Frank’s animus toward Hughes stretched back to 1945, when the billionaire first courted Ava Gardner with extravagant presents, putting limousines and chartered jets at her disposal whenever she wanted to go shopping in Mexico or see bullfights in Spain. Frank remembered bitterly how Hughes had hired detectives to follow him and Ava in 1950, but he seemed to have forgotten that when MGM had dropped him, Ava had gone to Hughes to get him movie work at RKO, Hughes’s studio.

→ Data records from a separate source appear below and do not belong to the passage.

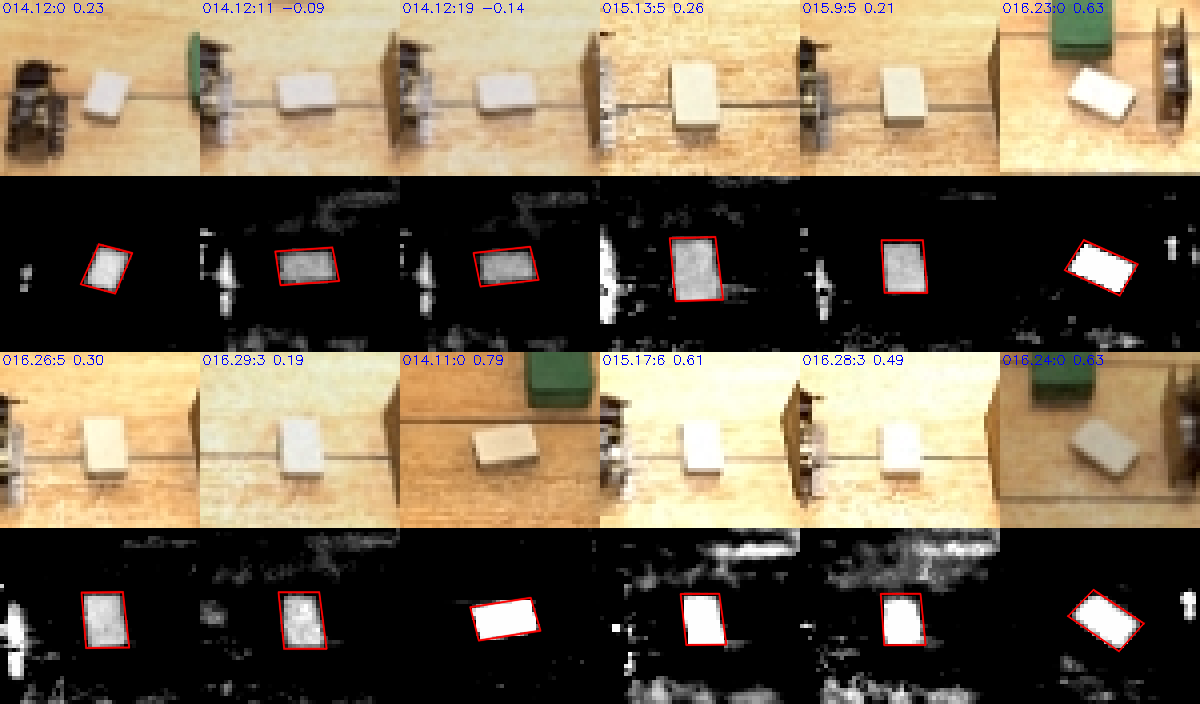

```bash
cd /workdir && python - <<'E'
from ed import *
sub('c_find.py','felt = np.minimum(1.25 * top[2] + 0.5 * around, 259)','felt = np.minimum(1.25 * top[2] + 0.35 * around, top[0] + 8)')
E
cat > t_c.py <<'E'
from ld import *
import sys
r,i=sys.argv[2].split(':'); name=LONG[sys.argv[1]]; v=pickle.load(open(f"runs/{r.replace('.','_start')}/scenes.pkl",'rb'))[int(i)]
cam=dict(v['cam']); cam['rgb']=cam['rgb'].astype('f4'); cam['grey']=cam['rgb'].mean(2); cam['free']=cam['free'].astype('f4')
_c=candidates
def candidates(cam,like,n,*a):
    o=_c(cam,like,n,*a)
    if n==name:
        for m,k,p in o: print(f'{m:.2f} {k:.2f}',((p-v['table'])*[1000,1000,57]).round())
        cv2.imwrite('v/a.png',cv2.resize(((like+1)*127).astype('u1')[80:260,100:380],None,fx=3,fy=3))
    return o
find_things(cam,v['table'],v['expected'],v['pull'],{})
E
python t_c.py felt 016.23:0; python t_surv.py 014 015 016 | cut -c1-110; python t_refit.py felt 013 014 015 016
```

Expecting to make a killing, Frank made it part of his contract renewal with the Sands that Hughes buy the Gal-Neva Lodge from him, which he had leased to Warner and others for the last four years because he was prohibited from running it himself. But Hughes was not interested in the Lake Tahoe property and refused Frank’s calls to discuss the matter. Unaccustomed to such a rebuff from the Sands, where his every whim had been indulged for the past fifteen years, Frank began negotiating with Caesars Palace, the newest, most luxurious casino in Las Vegas. Still, he considered the Sands his domain, and no one—not even the richest man in America—could dismiss him so casually.
Frank exacted retribution over Labor Day, the casino’s largest-grossing weekend, by pleading “desert throat” at the last minute, claiming that he was unable to perform. He flew to Palm Springs with Mia, and Sammy Davis, Jr., substituted for him. He returned a few days later, but by the weekend he was in a frenzy, lashing out at pit bosses, cursing at cocktail waitresses, and frightening other employees, including the security guards.
“I built this hotel from a sandpile, and I can tear the fucking place down, and before I’m through that is what it will be again,” he said.
Hughes’s top aide, Robert Maheu, wrote a memo to his boss about Frank’s behavior: “Last night, he drove a golf cart through a plate glass window and was disgustingly drunk. In an effort to protect him from himself, Carl Cohen [the Sands’s executive vice-president, in charge of the casino,] stopped his credit after he had obtained thirty-thousand-plus in cash and had lost approximately fifty thousand dollars. Sinatra blew his top, and late this afternoon called me to tell me that he was walking away from the Sands and would not finish his engagement. One of the reasons Cohen cut off his credit is that this SOB was running around the casino stating in a loud voice that you had plenty of money and that there was no reason why you should not share it with him since he had made the Sands the profitable institution it is.”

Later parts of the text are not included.